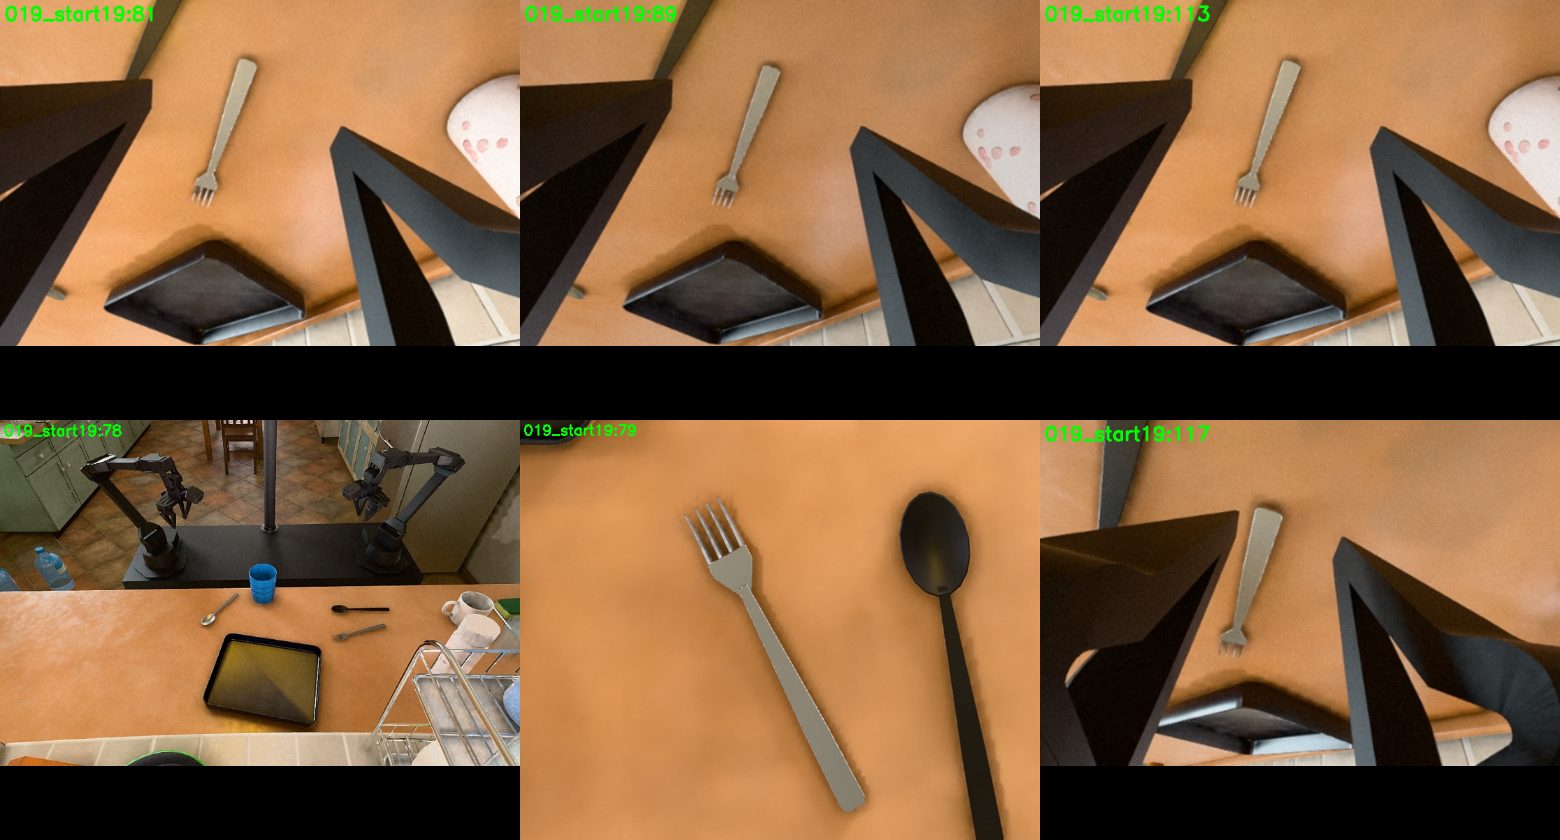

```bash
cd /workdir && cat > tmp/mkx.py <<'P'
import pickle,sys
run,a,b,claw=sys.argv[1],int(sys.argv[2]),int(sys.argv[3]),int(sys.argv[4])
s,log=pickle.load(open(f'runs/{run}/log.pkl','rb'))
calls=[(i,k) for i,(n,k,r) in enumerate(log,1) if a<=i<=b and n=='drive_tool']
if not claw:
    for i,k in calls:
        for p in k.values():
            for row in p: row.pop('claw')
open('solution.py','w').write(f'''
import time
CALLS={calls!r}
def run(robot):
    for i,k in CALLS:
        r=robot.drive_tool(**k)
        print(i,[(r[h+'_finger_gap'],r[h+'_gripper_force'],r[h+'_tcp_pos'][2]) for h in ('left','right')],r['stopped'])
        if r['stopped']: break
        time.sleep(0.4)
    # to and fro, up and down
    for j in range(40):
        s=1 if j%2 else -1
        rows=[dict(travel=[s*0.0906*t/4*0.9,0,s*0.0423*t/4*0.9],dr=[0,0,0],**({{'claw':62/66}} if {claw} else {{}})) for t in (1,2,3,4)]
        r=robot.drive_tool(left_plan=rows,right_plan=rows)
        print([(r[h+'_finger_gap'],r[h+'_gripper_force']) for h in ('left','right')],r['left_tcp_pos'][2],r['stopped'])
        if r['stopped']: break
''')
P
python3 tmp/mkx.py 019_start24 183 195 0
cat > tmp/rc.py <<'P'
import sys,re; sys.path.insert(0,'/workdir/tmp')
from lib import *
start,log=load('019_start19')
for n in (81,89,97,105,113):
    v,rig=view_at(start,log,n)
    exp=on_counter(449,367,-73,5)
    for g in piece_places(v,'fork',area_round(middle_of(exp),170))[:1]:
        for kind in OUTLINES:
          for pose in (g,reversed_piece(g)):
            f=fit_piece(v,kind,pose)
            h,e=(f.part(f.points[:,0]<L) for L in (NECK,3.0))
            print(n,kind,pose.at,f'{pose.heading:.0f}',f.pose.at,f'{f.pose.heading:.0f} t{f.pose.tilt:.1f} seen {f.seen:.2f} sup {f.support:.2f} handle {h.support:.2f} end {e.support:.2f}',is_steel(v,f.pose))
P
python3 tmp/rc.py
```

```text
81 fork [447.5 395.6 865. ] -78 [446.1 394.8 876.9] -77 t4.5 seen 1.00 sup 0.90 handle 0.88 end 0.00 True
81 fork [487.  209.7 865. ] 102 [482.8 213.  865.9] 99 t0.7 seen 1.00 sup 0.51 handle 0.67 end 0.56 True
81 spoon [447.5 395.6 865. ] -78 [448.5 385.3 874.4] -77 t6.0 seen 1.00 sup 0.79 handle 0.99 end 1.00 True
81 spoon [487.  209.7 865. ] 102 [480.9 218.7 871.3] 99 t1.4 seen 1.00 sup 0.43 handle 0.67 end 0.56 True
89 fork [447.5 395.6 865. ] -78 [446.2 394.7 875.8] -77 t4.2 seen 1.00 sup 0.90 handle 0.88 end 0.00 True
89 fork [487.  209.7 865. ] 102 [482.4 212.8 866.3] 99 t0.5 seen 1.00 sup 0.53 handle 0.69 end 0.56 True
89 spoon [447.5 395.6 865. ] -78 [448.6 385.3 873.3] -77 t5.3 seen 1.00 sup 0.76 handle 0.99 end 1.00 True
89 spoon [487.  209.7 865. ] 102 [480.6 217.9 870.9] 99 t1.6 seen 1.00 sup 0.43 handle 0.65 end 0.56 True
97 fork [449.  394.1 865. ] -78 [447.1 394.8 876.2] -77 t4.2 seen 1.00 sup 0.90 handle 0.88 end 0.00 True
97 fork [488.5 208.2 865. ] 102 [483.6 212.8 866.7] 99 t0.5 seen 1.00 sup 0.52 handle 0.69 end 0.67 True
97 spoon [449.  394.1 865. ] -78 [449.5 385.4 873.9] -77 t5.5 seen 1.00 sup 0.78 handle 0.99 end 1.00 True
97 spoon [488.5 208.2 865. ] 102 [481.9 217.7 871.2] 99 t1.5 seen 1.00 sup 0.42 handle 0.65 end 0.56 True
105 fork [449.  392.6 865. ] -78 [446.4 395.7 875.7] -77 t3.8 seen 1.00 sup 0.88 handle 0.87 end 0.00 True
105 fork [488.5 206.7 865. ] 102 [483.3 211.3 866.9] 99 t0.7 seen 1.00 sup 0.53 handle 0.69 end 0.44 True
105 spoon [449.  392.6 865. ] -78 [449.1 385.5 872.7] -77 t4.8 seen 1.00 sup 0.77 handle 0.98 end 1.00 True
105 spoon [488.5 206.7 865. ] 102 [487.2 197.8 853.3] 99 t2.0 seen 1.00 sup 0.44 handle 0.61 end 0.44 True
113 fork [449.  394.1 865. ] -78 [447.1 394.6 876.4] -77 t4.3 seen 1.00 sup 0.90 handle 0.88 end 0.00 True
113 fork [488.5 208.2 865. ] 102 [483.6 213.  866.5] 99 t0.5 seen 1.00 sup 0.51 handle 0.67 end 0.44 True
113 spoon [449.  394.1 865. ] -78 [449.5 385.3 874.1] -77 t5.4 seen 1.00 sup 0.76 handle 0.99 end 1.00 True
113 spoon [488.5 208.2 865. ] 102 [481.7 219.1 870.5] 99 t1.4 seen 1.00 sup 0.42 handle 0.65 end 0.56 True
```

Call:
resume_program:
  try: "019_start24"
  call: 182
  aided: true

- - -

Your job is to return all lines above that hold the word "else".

        s=1 if j%2 else -1
        rows=[dict(travel=[s*0.0906*t/4*0.9,0,s*0.0423*t/4*0.9],dr=[0,0,0],**({{'claw':62/66}} if {claw} else {{}})) for t in (1,2,3,4)]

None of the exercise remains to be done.